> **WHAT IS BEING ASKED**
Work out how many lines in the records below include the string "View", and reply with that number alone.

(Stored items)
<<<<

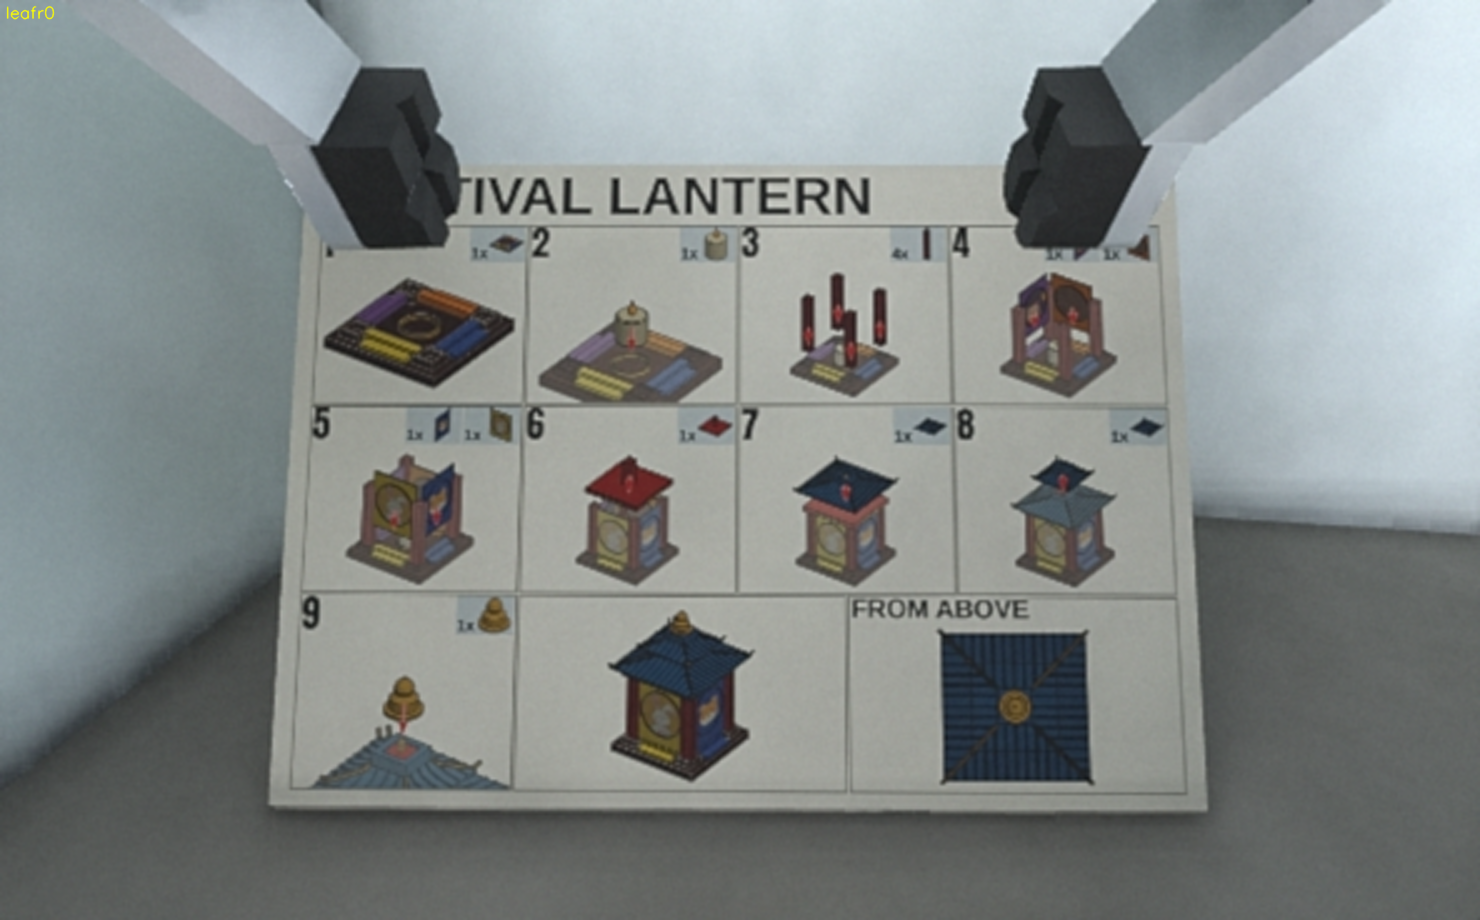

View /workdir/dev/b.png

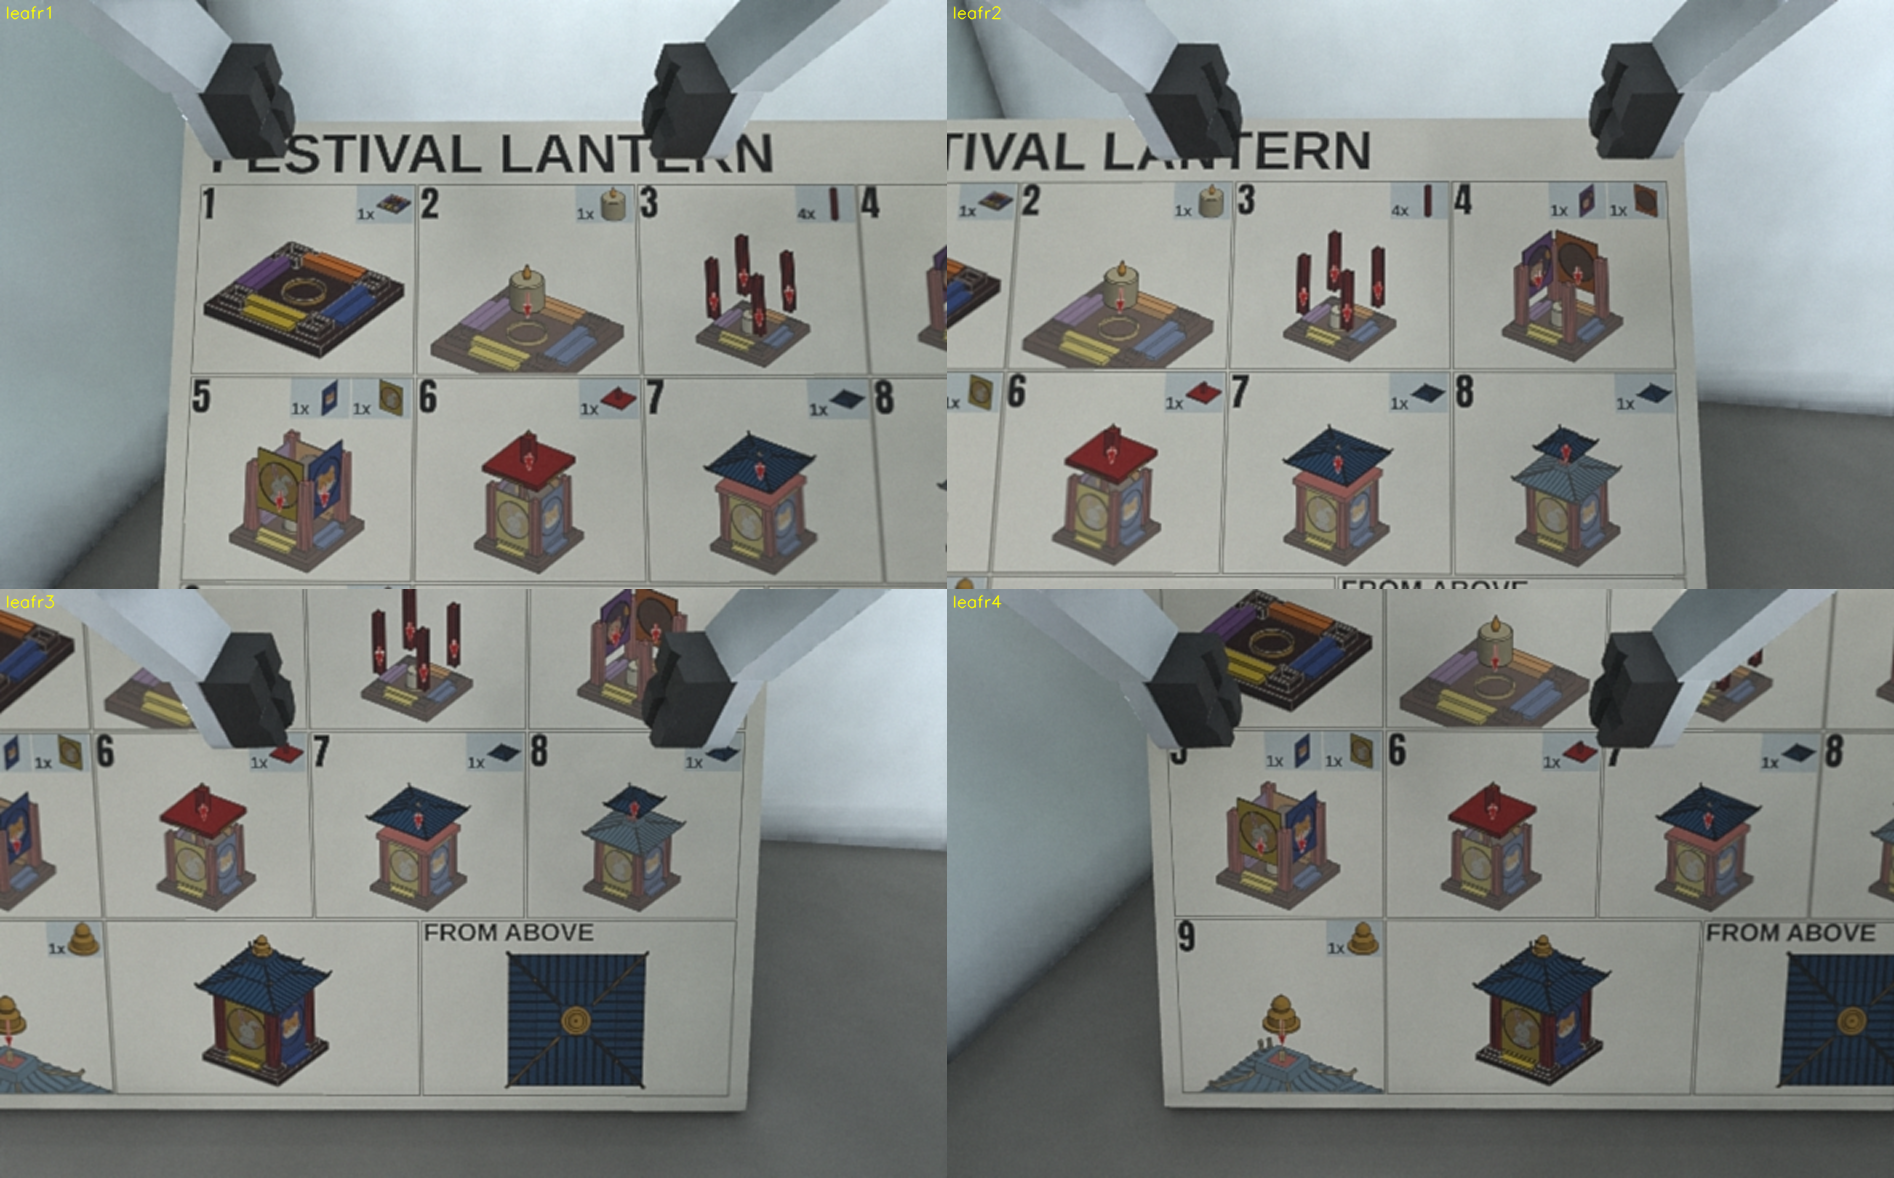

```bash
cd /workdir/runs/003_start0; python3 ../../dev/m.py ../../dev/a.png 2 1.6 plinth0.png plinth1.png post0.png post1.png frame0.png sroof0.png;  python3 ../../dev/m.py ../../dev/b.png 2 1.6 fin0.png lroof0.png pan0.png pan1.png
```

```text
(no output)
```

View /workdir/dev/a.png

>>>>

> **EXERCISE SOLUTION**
2